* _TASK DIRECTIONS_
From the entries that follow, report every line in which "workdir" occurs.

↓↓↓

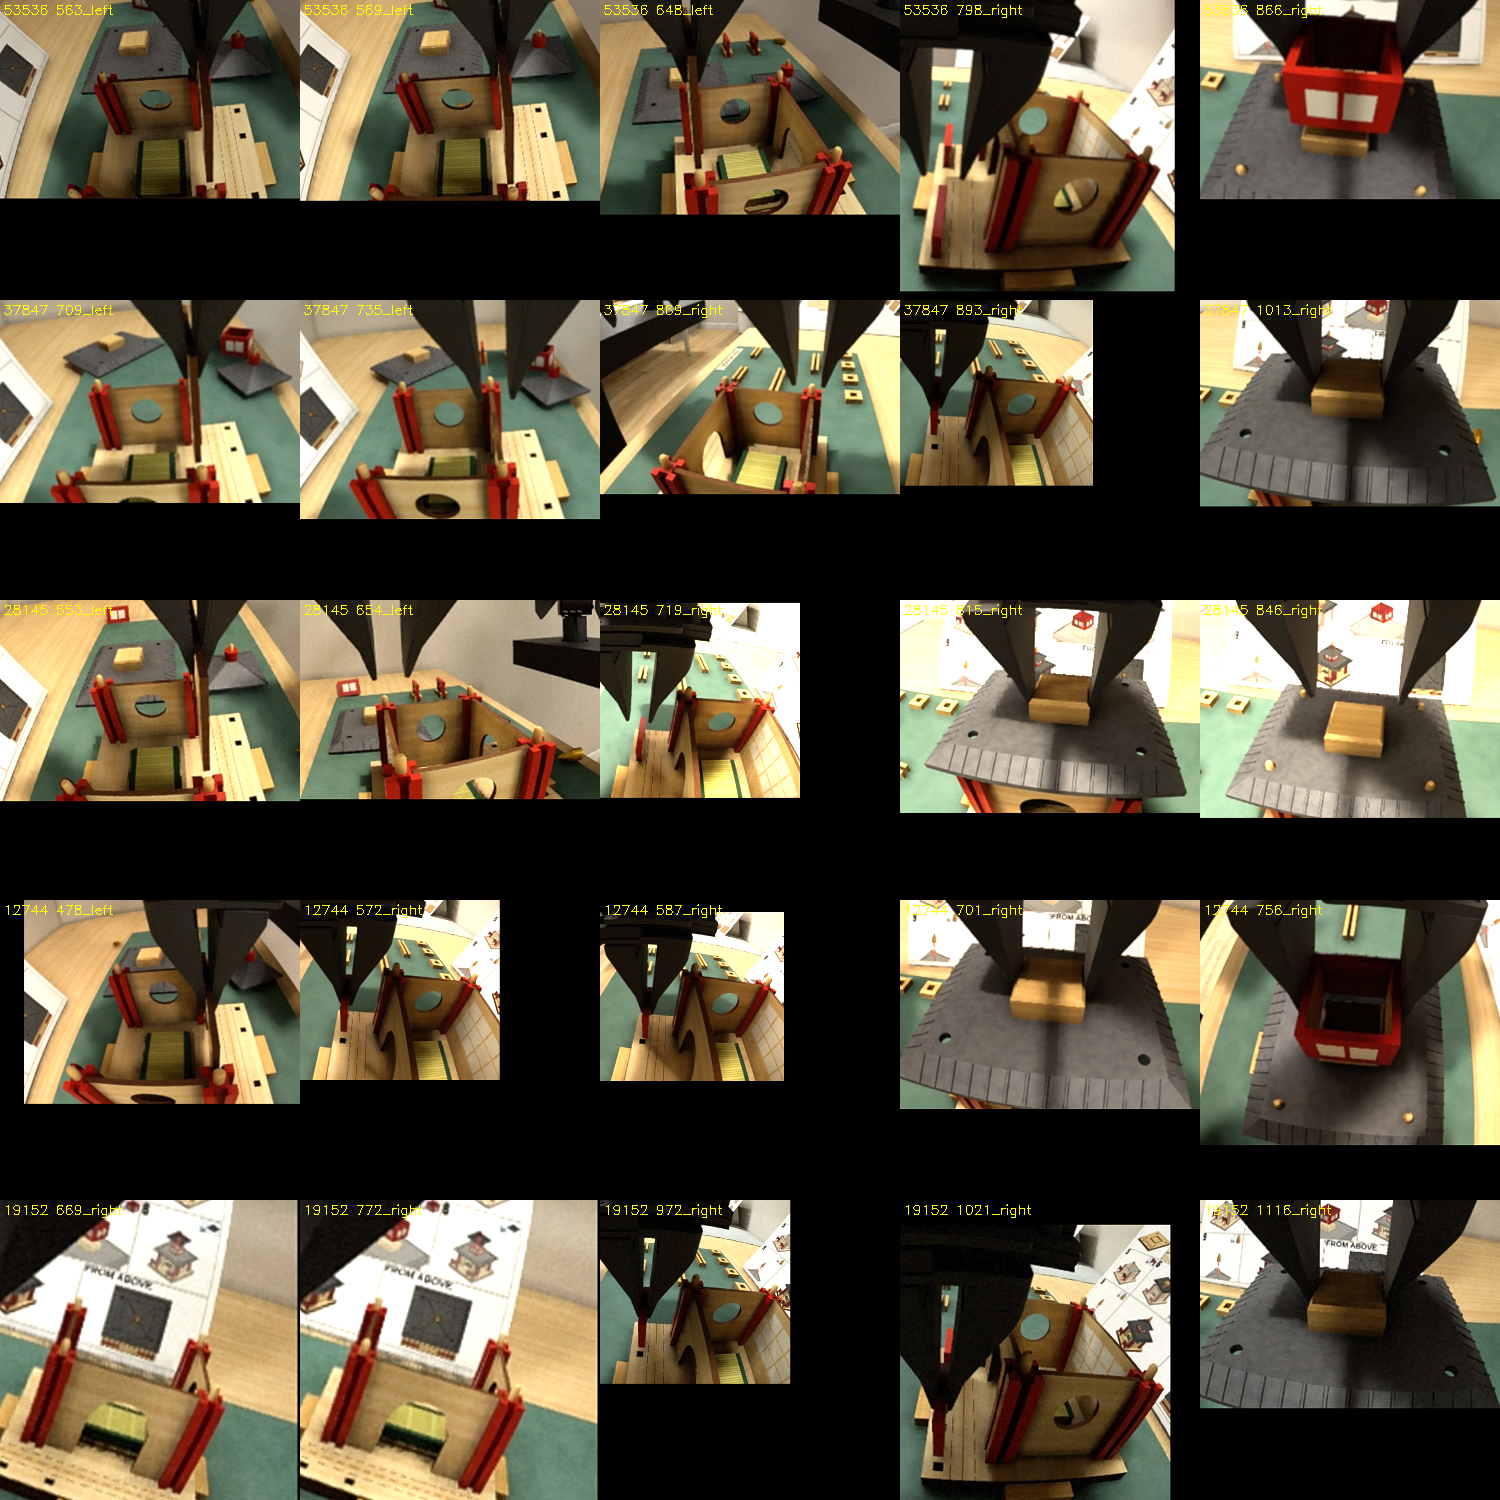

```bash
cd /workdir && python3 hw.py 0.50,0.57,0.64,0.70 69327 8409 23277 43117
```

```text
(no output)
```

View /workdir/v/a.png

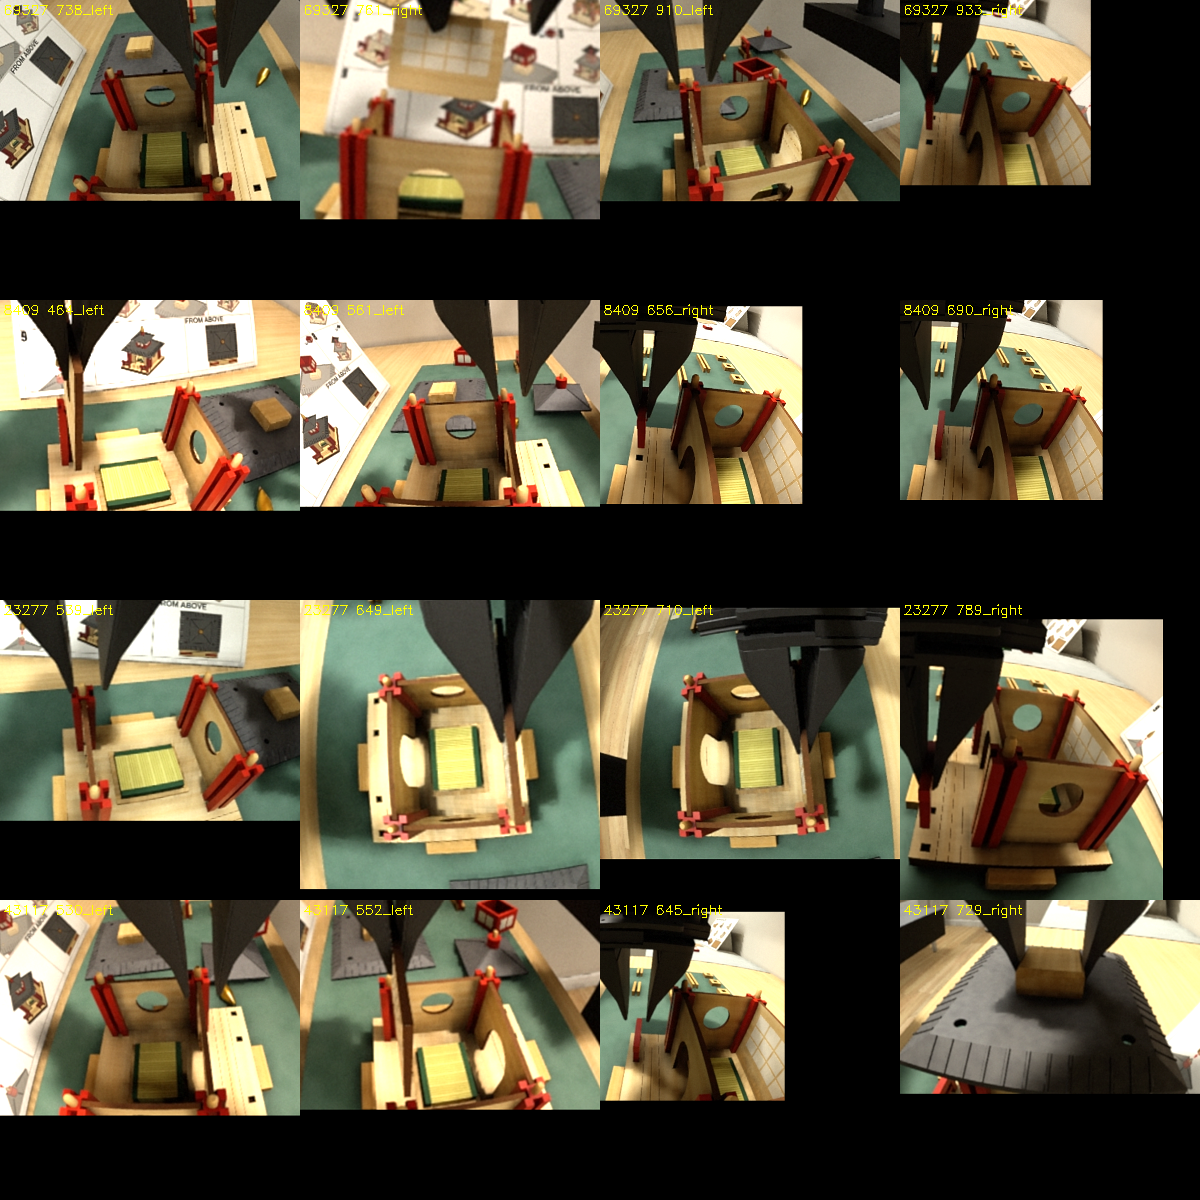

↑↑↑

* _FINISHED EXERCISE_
cd /workdir && python3 hw.py 0.50,0.57,0.64,0.70 69327 8409 23277 43117
View /workdir/v/a.png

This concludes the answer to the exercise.